彼らのおかげで、次の世代の私たちが、こうして平和な暮らしをさせて頂いていることを思うと、昨日の記事はあまりにも傲慢だったと恥ずかしくなった。
喜多川泰さんの書かれた「運転者」という小説がある。
その中にとても腑に落ちる文章が載っている。
いい時代に生まれたなぁと思えるとしたら、それはそういう時代に生まれて運が良かったと思うかもしれませんが、どっかからふっと湧いて出た、ラッキーで平和で裕福な時代に生まれ育った訳ではありませんよ。
たくさんの血と汗と涙、そして努力、極論、命が費やされて作られてきたものです。(あった)ものではなく、命と引き換えに(作られた)ものなのです。

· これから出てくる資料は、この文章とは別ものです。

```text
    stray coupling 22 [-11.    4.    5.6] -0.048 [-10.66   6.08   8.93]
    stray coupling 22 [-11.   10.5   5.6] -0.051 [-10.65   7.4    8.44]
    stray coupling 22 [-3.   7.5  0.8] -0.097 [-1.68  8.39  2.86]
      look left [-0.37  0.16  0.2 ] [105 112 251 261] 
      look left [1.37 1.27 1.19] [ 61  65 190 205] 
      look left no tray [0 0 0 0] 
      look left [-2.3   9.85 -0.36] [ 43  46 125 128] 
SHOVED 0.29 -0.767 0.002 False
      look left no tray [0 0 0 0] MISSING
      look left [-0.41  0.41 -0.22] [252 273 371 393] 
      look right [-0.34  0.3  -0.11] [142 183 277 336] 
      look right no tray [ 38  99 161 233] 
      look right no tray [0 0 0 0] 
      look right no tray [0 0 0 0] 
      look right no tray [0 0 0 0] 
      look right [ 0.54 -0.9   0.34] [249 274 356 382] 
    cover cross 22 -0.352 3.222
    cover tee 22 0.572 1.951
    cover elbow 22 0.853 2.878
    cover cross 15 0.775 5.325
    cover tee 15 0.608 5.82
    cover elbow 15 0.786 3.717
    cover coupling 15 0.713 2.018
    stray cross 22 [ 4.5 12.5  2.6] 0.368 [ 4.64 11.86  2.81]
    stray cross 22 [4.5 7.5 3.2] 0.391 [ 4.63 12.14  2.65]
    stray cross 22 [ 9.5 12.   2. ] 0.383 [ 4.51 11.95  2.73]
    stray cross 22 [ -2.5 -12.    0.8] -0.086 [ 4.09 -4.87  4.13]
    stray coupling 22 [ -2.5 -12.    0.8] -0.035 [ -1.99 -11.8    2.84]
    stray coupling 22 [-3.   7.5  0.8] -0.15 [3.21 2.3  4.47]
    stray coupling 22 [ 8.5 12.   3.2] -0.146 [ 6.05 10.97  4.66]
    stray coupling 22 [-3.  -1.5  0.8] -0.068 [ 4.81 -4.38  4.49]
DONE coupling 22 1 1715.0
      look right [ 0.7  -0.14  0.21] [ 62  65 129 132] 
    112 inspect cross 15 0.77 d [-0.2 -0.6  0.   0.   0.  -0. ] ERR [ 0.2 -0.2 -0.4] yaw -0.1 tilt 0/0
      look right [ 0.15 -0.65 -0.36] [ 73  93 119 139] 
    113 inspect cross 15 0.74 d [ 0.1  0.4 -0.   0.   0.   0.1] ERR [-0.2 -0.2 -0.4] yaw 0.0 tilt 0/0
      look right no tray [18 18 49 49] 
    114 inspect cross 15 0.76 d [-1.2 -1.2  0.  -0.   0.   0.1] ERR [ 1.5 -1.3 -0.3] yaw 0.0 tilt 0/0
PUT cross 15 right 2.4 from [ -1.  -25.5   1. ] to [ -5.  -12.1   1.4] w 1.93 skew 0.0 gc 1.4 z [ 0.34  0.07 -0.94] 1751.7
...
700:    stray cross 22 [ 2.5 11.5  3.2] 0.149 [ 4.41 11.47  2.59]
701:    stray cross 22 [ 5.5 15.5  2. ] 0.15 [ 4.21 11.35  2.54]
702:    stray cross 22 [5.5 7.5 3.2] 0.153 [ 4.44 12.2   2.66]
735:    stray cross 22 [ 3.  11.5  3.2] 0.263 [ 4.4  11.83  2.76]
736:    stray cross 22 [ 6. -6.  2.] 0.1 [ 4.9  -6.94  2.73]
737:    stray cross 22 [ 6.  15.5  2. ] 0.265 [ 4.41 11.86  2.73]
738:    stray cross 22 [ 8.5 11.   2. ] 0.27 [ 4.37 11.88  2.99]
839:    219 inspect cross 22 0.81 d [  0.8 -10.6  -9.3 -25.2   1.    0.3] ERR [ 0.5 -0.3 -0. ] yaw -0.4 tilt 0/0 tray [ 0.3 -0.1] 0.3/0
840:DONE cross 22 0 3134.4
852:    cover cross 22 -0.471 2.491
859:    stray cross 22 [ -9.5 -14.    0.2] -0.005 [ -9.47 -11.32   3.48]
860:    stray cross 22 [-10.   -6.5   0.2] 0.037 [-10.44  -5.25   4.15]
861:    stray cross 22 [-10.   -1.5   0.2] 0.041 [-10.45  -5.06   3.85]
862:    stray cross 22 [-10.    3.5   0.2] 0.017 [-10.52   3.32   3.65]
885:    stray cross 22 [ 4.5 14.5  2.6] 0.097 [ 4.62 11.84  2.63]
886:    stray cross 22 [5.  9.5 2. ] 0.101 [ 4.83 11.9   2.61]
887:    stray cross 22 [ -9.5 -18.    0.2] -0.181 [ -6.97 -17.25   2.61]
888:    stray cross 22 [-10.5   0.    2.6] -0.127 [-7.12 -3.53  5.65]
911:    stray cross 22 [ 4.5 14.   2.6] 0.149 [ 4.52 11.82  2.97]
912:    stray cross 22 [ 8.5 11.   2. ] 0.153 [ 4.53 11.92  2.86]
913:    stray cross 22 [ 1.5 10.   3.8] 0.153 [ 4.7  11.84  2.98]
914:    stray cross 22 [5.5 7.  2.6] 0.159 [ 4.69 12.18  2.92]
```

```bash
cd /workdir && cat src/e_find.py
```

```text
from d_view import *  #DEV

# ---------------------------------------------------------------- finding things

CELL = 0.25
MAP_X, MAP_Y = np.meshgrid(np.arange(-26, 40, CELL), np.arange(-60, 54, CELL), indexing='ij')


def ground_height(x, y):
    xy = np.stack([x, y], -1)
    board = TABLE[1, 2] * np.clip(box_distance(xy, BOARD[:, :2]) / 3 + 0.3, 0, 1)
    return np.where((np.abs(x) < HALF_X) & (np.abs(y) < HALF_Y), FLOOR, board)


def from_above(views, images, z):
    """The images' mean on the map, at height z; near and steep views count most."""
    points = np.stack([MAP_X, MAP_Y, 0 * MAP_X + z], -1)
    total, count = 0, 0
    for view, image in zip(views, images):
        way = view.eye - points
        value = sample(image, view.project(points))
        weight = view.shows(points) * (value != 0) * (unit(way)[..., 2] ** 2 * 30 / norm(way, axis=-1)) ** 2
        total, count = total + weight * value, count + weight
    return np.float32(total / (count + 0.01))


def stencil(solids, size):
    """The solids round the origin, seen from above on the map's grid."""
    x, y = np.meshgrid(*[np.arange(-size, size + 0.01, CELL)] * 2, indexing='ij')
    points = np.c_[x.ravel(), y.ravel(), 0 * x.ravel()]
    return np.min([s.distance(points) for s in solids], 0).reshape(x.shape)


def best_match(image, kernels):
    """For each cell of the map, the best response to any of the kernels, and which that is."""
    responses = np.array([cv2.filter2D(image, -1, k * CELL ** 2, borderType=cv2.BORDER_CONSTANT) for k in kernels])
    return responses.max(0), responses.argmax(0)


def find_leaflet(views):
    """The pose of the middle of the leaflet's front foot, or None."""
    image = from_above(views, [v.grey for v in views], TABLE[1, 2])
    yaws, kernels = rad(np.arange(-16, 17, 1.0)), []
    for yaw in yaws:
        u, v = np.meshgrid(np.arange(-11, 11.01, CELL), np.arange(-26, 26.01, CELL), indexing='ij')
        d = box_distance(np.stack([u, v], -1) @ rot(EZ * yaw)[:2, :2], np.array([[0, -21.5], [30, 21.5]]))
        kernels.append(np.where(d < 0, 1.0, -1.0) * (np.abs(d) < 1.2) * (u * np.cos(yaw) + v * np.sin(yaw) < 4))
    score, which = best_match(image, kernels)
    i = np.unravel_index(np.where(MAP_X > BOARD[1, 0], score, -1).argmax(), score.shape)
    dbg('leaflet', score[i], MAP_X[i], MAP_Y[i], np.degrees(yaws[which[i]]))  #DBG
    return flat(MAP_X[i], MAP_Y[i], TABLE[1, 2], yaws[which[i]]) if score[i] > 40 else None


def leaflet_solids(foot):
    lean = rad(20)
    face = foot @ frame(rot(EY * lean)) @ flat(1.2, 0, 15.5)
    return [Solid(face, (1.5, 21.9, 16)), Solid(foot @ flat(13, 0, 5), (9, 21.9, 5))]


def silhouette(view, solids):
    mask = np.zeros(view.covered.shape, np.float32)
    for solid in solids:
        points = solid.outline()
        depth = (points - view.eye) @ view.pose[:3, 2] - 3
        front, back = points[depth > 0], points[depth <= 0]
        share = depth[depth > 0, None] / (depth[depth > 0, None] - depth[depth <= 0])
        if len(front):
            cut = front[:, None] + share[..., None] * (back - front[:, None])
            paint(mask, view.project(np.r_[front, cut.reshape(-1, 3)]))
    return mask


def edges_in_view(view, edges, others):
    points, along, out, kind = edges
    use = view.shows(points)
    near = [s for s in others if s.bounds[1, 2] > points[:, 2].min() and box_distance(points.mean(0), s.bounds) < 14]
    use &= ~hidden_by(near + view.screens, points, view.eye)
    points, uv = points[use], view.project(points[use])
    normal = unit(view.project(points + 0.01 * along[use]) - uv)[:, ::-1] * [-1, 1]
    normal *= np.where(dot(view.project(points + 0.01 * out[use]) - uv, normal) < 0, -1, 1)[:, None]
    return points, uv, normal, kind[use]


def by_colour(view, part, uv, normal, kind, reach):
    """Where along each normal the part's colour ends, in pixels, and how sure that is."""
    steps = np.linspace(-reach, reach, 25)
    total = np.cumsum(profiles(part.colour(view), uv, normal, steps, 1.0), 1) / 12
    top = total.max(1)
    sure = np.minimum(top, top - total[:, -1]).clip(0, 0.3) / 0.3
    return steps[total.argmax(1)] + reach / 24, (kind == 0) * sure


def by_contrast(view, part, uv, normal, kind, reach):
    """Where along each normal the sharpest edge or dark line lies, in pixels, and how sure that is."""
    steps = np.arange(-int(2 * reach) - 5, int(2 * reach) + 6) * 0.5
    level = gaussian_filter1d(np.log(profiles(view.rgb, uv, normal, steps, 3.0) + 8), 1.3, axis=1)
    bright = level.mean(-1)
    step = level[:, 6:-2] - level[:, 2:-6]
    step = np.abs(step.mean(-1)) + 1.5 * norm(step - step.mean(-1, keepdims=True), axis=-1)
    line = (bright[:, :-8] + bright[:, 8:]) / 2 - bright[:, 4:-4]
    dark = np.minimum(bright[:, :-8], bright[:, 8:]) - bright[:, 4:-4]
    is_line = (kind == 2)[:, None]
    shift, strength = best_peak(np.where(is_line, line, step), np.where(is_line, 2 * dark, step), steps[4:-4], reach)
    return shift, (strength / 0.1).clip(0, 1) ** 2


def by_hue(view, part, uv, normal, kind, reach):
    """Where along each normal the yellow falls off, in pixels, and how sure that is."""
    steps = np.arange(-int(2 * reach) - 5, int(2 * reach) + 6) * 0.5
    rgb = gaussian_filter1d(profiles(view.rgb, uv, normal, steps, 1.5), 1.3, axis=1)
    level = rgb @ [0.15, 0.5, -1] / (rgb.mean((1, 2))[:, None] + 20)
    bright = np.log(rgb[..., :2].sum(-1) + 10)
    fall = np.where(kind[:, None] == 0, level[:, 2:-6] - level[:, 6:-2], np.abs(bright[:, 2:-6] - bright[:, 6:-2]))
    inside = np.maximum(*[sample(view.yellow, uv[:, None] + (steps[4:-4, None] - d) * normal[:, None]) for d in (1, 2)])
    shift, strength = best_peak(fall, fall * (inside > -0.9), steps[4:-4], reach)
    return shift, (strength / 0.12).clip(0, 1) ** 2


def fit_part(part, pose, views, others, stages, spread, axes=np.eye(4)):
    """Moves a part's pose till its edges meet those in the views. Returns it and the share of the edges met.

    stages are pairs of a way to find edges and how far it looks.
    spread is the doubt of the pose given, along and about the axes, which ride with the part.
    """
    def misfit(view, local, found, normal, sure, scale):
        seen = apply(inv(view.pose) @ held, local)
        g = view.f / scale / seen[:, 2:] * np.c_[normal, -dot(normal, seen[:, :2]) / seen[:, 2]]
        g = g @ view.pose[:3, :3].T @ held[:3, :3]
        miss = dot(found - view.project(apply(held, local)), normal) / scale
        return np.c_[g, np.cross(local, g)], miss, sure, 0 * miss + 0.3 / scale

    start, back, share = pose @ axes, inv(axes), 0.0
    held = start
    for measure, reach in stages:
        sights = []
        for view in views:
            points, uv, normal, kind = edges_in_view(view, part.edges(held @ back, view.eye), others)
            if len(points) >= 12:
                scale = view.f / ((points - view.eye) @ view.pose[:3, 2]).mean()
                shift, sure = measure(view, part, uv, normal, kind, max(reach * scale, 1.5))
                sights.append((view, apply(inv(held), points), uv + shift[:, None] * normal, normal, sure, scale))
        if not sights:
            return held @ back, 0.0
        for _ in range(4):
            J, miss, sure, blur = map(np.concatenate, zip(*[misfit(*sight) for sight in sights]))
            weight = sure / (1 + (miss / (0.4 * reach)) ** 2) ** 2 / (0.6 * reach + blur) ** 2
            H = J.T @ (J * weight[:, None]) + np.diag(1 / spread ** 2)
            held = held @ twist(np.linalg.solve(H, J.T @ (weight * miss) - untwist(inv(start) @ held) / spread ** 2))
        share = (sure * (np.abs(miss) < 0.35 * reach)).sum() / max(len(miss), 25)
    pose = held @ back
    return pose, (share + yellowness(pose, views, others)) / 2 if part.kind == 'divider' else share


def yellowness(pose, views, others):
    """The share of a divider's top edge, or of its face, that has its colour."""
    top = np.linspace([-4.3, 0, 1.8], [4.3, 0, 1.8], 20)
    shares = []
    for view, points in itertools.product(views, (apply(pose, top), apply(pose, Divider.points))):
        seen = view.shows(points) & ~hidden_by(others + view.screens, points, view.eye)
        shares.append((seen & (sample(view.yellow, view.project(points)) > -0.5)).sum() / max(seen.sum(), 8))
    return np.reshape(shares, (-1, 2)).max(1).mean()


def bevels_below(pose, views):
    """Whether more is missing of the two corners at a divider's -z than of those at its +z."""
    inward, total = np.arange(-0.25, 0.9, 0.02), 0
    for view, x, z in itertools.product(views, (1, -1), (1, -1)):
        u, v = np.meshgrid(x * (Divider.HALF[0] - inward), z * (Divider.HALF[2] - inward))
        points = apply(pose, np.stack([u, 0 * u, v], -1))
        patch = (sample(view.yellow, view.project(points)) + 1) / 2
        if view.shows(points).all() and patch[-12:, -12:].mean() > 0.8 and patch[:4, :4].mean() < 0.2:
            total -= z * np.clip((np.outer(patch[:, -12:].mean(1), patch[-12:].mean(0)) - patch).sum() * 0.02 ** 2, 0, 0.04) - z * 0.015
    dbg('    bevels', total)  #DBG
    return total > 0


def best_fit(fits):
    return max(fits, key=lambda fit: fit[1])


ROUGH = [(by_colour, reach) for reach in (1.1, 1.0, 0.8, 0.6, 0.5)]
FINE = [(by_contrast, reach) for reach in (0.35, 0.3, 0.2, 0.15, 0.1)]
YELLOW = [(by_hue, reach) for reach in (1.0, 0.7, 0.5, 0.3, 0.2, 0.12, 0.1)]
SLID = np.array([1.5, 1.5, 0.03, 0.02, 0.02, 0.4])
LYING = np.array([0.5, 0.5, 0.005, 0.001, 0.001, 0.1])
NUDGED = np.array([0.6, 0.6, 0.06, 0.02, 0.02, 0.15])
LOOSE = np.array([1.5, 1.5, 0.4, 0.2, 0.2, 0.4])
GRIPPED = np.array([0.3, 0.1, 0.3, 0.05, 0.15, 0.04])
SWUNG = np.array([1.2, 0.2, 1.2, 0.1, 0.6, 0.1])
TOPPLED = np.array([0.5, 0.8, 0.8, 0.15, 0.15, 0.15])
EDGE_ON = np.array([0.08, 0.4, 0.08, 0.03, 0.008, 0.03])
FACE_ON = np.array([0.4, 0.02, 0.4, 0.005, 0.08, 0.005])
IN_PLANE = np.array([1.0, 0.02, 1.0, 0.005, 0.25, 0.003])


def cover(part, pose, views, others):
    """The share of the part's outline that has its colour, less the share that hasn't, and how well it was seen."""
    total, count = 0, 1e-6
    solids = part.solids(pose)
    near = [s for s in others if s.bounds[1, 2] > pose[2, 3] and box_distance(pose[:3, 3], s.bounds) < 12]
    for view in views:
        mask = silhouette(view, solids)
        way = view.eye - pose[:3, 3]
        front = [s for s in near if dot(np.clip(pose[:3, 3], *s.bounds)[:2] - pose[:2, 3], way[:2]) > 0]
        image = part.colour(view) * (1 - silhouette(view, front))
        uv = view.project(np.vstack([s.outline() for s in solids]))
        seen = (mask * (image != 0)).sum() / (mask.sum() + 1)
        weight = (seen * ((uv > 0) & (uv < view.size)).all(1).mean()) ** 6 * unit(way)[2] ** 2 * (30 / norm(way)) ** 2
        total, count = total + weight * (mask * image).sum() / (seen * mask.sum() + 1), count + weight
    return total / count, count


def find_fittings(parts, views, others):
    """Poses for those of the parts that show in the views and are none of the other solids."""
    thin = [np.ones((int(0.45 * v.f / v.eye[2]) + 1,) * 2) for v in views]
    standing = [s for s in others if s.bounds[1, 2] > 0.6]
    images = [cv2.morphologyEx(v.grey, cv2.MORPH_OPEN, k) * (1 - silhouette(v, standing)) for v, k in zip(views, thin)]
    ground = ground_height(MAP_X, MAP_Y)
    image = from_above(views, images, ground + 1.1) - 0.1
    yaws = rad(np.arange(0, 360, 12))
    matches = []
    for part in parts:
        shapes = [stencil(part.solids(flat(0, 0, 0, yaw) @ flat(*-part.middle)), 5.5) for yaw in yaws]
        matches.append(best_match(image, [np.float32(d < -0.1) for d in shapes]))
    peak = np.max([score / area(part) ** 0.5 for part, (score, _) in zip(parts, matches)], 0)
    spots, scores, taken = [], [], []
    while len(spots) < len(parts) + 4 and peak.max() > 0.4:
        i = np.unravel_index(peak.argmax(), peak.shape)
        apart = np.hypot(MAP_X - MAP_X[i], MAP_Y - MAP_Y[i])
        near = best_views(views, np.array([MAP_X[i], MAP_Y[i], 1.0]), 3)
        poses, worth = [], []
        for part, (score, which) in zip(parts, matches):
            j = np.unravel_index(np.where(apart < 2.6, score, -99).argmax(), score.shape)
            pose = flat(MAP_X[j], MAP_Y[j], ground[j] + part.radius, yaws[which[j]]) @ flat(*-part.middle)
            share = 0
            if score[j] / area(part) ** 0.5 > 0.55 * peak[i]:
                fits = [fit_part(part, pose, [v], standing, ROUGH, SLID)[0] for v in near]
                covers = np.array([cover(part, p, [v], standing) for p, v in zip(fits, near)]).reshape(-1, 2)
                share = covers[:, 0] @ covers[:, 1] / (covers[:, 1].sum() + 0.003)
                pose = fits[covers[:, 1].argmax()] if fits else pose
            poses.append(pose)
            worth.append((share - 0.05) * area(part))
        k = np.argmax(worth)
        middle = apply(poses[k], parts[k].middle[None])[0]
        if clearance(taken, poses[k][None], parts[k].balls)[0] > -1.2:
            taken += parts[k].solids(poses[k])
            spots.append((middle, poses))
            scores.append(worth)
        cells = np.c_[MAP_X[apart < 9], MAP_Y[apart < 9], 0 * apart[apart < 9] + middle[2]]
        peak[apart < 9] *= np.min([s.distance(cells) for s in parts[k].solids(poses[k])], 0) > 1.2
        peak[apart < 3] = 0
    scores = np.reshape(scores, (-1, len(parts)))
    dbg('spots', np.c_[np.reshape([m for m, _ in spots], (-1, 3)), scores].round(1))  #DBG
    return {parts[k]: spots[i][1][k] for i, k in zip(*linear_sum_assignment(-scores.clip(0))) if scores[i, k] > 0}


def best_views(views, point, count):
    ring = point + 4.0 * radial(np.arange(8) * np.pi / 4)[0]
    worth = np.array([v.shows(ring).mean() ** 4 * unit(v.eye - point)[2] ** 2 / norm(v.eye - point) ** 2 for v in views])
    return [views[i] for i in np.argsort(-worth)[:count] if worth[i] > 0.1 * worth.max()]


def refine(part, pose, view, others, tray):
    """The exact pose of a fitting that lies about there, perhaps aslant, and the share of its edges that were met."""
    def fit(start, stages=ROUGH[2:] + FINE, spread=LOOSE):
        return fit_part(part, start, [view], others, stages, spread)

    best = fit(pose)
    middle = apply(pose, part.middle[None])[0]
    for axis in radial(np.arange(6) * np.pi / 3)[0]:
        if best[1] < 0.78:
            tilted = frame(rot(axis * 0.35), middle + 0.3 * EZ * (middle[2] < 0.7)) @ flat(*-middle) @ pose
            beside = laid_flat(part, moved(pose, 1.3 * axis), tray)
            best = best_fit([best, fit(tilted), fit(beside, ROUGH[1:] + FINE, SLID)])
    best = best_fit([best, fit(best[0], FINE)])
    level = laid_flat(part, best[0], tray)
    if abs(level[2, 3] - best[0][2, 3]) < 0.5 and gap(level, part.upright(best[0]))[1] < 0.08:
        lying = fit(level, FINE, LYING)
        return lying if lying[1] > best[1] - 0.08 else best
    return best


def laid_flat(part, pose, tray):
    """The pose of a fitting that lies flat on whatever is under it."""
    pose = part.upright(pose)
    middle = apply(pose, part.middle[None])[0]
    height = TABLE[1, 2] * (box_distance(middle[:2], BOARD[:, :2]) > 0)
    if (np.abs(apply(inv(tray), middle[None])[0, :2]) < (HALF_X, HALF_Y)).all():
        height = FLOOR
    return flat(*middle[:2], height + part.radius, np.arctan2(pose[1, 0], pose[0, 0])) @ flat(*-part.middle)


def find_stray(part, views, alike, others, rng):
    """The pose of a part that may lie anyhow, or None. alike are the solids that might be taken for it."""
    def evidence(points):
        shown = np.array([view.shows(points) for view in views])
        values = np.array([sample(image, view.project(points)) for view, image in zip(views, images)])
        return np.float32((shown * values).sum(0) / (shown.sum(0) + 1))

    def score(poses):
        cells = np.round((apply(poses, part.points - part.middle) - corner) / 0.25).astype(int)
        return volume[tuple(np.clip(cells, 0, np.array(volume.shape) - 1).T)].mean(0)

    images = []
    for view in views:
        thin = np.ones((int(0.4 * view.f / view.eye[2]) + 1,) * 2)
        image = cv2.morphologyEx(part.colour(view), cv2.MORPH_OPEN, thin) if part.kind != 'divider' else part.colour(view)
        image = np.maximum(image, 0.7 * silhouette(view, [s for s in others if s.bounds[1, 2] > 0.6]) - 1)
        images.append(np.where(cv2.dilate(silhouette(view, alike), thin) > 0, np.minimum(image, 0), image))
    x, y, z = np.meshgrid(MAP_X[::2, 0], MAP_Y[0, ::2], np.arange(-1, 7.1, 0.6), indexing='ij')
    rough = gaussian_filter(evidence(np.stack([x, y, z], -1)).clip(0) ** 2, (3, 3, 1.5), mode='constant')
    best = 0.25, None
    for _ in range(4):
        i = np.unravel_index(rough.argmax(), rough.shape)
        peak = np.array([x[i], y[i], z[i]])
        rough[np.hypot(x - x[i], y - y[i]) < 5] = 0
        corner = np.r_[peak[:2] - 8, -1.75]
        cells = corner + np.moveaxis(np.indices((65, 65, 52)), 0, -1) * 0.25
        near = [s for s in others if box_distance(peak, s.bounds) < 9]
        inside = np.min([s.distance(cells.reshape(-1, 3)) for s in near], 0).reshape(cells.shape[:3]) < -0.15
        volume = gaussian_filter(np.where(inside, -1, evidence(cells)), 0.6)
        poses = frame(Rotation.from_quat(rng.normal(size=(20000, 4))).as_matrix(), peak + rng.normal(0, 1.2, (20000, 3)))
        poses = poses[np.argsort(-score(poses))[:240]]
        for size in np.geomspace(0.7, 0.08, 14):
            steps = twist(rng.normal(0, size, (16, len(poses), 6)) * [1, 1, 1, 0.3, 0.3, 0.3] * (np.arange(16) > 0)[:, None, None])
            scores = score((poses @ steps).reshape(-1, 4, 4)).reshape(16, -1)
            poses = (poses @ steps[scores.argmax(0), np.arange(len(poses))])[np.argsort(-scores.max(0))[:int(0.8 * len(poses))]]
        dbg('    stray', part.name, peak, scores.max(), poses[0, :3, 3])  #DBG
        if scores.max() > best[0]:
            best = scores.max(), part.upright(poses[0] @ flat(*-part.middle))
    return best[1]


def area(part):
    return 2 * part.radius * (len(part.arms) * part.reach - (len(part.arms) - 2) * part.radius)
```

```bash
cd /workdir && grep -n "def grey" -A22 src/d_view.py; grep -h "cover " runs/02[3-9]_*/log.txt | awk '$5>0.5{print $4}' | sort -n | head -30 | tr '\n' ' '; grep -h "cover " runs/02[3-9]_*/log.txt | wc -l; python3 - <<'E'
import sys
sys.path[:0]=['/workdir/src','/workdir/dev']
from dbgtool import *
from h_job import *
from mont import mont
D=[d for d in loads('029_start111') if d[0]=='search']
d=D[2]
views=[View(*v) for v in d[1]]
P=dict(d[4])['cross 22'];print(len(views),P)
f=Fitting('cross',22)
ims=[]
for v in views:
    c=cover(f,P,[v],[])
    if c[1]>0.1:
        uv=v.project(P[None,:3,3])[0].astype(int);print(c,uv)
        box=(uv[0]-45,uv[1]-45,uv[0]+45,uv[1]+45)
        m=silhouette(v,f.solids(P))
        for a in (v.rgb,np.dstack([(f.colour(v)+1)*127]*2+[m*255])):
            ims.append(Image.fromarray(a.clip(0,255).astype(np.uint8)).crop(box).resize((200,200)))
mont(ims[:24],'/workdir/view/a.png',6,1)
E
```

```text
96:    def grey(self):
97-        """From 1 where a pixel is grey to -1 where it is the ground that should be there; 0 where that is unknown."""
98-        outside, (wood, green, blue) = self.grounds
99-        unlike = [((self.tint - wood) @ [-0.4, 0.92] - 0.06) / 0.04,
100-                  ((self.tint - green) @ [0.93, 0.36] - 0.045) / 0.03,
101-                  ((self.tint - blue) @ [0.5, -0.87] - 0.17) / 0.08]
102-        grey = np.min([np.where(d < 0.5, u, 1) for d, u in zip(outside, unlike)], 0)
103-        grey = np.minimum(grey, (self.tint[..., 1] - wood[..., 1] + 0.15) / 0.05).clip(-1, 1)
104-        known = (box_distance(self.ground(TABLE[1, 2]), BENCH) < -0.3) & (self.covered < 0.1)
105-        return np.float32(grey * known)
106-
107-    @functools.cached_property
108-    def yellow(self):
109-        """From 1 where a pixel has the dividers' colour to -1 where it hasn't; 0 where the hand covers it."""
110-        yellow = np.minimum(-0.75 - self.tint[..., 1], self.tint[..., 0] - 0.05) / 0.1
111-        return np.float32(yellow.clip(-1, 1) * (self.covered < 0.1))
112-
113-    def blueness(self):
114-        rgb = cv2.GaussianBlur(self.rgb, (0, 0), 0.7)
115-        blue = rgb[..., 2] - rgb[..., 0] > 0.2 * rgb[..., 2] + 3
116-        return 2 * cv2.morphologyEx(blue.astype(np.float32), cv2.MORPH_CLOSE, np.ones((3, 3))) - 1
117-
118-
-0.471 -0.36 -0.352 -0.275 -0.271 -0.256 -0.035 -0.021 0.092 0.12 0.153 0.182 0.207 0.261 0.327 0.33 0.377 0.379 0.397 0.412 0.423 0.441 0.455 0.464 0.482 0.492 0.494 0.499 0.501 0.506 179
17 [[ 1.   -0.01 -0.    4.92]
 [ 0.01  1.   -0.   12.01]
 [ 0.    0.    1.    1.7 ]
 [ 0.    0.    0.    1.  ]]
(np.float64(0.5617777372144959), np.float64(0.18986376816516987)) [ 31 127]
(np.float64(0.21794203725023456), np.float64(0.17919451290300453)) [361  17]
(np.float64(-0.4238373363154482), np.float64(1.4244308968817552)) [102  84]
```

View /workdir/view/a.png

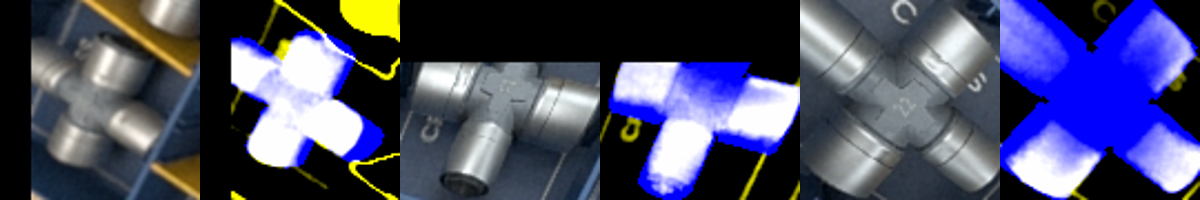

それぞれの時代に生きた人が、延々と続く命の物語の一部を精一杯、自分の役割を果たすように生きてくれたから、次の世代は、前の世代よりも「いい時代」に生まれ育つことができるようになる。
そして今あなたが、その命の物語というバトンを受け取って生きているんですよ。
人生を長く生きても百年足らず。
その短い一生を、自分の利益だけを追求して生きるのではなくて、少しでもこの社会にプラスとなるような恩恵を残していく。
それが自分の役割を果たすことではないかと書かれていて、とても感銘を受けた。
六十代になってから、特に残り時間が短くなってきたと感じるが、次の世代が「いい時代に生まれて来ることができた」と思えるように、残りの人生、精一杯自分の役割を果たしていきたいと思う。